Monday, October 5, 2009

DAY NINE ALKALINE YEAR

FERRY RIDES, FRIENDS, AND FOOD

October 5, 2009 From my earliest rides on the ferries that connect our islands with the mainland, food and food smells played an important part. The smell of popcorn, like Proust's madeleines, takes me right back to a protected time when, if my mother could afford it and was feeling generous, I could spend the hour-and-a-quarter ride nibbling the fragrant corn and looking for whales (Orca whales are actually part of the dolphin family), or spinning wildly around the old Klickatat's brass poles in the main salon, popcorn flying every which way. Fortunately, ferry food has gone the way of that boat and its floor-to-ceiling brass poles, and the food is not as interesting as it once was. More challenging now, from my need to eat alkaline this year, are friends and social life.

Have you ever thought about how much your closest friendships are related to food? Again, going back in personal time, my best friend in the school here and I now can laugh at a teen-age incident in which we made fudge laced with ExLax and fed it to all the boys. We narrowly escaped being expelled. What saved us was that among the fudge's most avid consumers were members of the high-school basketball team. They barely could practice that night. The next evening, they won their big game against a team from a nearby island. Taking totally undue credit for their win, we joked that we'd purged them. (My friend later became a teacher and reported that she had equally disgusting students sometimes.)

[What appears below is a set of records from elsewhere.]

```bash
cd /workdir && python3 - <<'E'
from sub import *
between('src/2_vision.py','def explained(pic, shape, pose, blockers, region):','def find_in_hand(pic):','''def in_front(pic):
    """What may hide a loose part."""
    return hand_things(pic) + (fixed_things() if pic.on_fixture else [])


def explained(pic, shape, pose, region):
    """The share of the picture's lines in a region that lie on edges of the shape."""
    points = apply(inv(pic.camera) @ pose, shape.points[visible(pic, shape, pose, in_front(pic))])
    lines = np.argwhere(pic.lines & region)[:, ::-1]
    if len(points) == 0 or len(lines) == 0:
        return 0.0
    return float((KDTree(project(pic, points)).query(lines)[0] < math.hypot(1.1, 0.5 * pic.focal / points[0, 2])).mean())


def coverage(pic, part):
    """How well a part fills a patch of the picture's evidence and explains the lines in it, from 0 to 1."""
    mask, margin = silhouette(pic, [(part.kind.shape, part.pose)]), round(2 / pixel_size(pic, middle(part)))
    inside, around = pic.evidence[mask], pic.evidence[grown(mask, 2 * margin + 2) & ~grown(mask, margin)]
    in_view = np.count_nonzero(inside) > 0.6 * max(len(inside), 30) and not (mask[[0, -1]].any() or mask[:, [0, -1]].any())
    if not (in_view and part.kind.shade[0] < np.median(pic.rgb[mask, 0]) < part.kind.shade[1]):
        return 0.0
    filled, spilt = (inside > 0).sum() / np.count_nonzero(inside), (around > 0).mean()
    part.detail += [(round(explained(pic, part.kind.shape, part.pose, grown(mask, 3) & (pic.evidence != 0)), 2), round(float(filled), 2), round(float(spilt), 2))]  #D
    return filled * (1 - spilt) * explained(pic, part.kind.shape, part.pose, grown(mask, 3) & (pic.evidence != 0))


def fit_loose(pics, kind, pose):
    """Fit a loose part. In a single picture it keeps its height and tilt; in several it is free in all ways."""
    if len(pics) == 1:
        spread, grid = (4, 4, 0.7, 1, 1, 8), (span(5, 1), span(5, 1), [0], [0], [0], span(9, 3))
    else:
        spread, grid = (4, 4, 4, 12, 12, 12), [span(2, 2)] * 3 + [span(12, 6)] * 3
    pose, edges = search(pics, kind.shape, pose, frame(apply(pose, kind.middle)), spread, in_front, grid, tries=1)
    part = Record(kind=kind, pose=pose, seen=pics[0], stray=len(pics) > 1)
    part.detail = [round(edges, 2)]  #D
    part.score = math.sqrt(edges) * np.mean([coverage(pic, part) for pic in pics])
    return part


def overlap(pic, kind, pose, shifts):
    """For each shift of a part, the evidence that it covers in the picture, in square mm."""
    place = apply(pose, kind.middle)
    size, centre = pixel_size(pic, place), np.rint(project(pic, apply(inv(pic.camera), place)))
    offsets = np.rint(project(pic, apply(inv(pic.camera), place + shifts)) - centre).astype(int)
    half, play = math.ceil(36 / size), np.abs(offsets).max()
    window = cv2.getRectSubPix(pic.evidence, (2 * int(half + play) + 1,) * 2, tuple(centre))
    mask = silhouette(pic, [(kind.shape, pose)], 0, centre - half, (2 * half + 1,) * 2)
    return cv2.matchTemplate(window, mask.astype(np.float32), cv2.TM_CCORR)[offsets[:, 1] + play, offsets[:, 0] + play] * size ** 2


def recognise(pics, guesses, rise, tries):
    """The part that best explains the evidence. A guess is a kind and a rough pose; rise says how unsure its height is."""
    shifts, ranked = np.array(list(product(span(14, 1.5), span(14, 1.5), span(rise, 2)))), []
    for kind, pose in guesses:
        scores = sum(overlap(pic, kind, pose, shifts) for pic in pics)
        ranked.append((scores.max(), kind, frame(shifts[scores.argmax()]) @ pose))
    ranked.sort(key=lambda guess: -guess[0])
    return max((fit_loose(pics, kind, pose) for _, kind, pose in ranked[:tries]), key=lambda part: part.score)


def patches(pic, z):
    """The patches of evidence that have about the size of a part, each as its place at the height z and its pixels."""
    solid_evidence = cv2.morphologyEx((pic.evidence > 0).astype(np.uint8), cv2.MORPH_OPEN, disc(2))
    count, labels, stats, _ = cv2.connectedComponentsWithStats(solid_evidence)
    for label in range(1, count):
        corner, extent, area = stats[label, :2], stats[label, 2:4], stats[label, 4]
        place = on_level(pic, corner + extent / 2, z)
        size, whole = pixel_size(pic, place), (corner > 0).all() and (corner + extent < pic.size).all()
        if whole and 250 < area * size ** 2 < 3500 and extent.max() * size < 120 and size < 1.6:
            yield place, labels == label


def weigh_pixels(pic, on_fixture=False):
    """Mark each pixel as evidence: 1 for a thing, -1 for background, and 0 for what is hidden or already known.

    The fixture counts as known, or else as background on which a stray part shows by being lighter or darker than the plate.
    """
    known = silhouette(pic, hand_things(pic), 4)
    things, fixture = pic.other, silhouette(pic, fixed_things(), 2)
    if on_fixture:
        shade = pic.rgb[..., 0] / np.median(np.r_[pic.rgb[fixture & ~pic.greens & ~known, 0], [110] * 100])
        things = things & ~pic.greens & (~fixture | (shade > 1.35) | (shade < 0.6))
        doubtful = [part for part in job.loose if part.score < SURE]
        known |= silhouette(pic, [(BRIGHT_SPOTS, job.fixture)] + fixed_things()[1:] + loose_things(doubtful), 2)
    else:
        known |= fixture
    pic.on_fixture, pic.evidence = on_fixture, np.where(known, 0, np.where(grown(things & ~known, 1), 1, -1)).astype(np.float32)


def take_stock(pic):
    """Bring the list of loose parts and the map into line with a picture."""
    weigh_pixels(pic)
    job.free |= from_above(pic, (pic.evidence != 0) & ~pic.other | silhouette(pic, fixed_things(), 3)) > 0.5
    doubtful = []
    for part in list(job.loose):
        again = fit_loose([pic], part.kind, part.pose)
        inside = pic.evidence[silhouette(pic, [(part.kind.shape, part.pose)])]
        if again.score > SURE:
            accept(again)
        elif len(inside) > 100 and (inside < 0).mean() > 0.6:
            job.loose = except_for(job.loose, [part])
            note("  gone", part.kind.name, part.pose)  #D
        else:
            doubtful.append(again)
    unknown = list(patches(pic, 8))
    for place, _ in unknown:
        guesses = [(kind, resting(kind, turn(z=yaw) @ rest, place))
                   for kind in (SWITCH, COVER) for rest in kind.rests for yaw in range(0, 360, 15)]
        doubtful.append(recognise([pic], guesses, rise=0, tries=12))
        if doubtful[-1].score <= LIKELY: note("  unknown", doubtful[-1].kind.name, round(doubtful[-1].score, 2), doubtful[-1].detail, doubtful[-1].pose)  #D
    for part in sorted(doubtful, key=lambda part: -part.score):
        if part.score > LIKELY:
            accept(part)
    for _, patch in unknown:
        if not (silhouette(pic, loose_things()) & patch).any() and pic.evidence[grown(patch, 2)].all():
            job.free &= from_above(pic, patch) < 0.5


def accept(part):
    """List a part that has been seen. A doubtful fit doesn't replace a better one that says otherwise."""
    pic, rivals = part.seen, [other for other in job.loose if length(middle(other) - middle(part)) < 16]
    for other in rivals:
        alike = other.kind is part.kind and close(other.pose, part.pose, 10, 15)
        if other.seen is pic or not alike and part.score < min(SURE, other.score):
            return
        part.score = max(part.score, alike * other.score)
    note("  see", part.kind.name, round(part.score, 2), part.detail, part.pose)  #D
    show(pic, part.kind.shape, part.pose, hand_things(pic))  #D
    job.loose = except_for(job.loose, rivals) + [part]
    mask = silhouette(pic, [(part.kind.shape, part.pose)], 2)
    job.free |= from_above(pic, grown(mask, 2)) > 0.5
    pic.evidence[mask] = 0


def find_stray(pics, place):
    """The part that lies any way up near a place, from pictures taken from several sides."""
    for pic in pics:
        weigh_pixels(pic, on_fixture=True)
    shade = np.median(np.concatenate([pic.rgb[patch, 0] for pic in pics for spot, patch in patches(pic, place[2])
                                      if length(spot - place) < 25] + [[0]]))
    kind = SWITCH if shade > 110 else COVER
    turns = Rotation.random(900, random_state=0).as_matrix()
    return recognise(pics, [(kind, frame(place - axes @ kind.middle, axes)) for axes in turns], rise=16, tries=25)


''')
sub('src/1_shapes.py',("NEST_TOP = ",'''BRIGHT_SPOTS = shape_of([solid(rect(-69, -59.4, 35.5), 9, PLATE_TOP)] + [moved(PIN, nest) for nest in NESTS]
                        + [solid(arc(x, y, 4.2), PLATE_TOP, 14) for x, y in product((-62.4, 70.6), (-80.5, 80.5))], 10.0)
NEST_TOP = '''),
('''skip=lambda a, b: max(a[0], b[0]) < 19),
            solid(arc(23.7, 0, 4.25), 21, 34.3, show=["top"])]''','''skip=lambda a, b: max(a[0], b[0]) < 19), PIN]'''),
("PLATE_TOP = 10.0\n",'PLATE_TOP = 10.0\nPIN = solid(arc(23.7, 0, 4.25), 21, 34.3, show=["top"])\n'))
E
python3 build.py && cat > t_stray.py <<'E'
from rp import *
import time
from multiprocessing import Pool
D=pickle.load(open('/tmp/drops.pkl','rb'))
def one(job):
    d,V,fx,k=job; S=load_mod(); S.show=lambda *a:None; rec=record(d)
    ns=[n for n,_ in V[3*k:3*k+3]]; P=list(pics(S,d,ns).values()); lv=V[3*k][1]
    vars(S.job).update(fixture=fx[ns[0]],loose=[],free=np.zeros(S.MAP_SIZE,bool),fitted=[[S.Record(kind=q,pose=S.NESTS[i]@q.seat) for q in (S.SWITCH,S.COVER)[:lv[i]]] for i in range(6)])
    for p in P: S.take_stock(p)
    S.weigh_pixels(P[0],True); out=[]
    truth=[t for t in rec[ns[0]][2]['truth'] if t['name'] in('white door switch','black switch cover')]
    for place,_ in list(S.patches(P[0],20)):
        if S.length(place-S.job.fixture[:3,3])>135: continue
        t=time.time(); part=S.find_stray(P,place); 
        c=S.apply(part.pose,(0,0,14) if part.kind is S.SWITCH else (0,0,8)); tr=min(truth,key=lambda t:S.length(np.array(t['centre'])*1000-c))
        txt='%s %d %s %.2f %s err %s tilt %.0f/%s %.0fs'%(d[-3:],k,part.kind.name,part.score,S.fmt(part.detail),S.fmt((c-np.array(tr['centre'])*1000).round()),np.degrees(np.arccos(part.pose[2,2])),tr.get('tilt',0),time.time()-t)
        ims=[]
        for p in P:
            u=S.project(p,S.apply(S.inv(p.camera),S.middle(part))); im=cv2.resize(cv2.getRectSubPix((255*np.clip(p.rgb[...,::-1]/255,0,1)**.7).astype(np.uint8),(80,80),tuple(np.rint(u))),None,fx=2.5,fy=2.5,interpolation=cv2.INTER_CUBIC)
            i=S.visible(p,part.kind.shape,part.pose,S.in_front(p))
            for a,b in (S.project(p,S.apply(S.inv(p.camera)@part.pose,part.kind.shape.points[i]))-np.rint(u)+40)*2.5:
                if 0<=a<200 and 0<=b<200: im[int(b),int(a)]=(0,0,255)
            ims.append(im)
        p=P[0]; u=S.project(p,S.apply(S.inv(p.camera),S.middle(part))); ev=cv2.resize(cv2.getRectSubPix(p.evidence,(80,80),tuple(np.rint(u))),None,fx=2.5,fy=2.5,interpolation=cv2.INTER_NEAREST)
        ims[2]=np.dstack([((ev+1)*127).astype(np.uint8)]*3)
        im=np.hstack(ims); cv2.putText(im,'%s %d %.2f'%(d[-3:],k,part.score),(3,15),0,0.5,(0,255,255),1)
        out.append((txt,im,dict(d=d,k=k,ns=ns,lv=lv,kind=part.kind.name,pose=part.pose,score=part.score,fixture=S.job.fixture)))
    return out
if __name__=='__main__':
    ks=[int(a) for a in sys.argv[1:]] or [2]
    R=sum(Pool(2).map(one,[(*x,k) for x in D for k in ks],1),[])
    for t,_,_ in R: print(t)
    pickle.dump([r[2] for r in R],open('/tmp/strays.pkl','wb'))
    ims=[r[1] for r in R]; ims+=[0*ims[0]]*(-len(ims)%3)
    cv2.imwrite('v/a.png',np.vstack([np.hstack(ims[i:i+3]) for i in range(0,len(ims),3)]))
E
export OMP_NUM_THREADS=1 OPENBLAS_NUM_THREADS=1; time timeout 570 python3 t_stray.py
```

More devastating incidents occurred the next two years at private school (transferring there was unrelated to the ExLax incident) when another friend and I found a way to raid that institution's candy cupboard; we reveled in gobbling Look bars, four or five apiece at one sitting. I gained 10 pounds during senior year, up to a lifetime high of 135 pounds. And how many courtships, not to mention affairs, are based on alcoholic beverages? Won't touch that one, at least not today! The friend from boarding school wound up seriously overweight all her life, with many surgeries including one to staple her stomach. She died at 70, perhaps from a combination of medications and alcohol. I was lucky to meet different people and to read different books.

Now, I belong to a group whose stated purposes are friendship and philanthropy, and today we go to a neighboring island for lunch and discussion. We all bring our own sandwiches and the hostesses provide coffee, tea, and snacks. For me, sandwiches are out because of no starch. Ditto with most snacks. Today I'll take along an apple, radishes, and the usual almonds. That should do it. More than that, I can practice extending my friendship skills, bettering the art of listening and responding and story telling.

Will report back on successes and, God forbid, lapses. No serious ones so far, unless you count a slightly acidic tomato!

LATER

Happy meeting, in a home filled with our hostess' favorite quilts, including one she'd made from her late husband's shirts, which included messages of love and caring from all her family and friends. We were a gabby but not gossipy group riding back and forth on the Orcas-Friday Harbor ferry, and we laughed a lot. I of course told them about the blog; several people were very encouraging and a couple were funny. ("What? No wine? No way!!") Humor is always good unless I take it as personal rejection. At lunch I did snack on a small bunch of fresh grapes, mildly or moderately alkaline depending on which experts you like, didn't even get time to touch the radishes, but the avocado was good, and now, back home in the late PM, the apple tastes delicious even though it's a Gravenstein.

Inevitably, the question came up today: Are you doing this to lose weight? No; this AM my scales'' digital display said 113.8 pounds. Likely that would be 119 pounds after dinner tonight. I'm comfortable with my weight range: anywhere between 110 and 120 pounds, where it will likely fluctuate over this year. However, I'd certainly like to rearrange some of it! . Walking doesn't do much for my belly or arms but perhaps I'll add other activity this winter. I know what to do and what I'd like to do (rowing) but I'm not committed to it yet and that's okay. My reasons, as stated in an earlier blog, are simply to avoid headaches, rashes, tiredness and--a big one for me--feeling out of control.

Tomorrow's activities include volunteering at the Food Bank, where we've been fortunate all summer to have dozens of donations from farmers large and small. The only food challenges there will lie in the fact that the church where it's held serves lunches to both clients and volunteers, with excellent coffee and tasty cookies. Maybe they'll have a salad!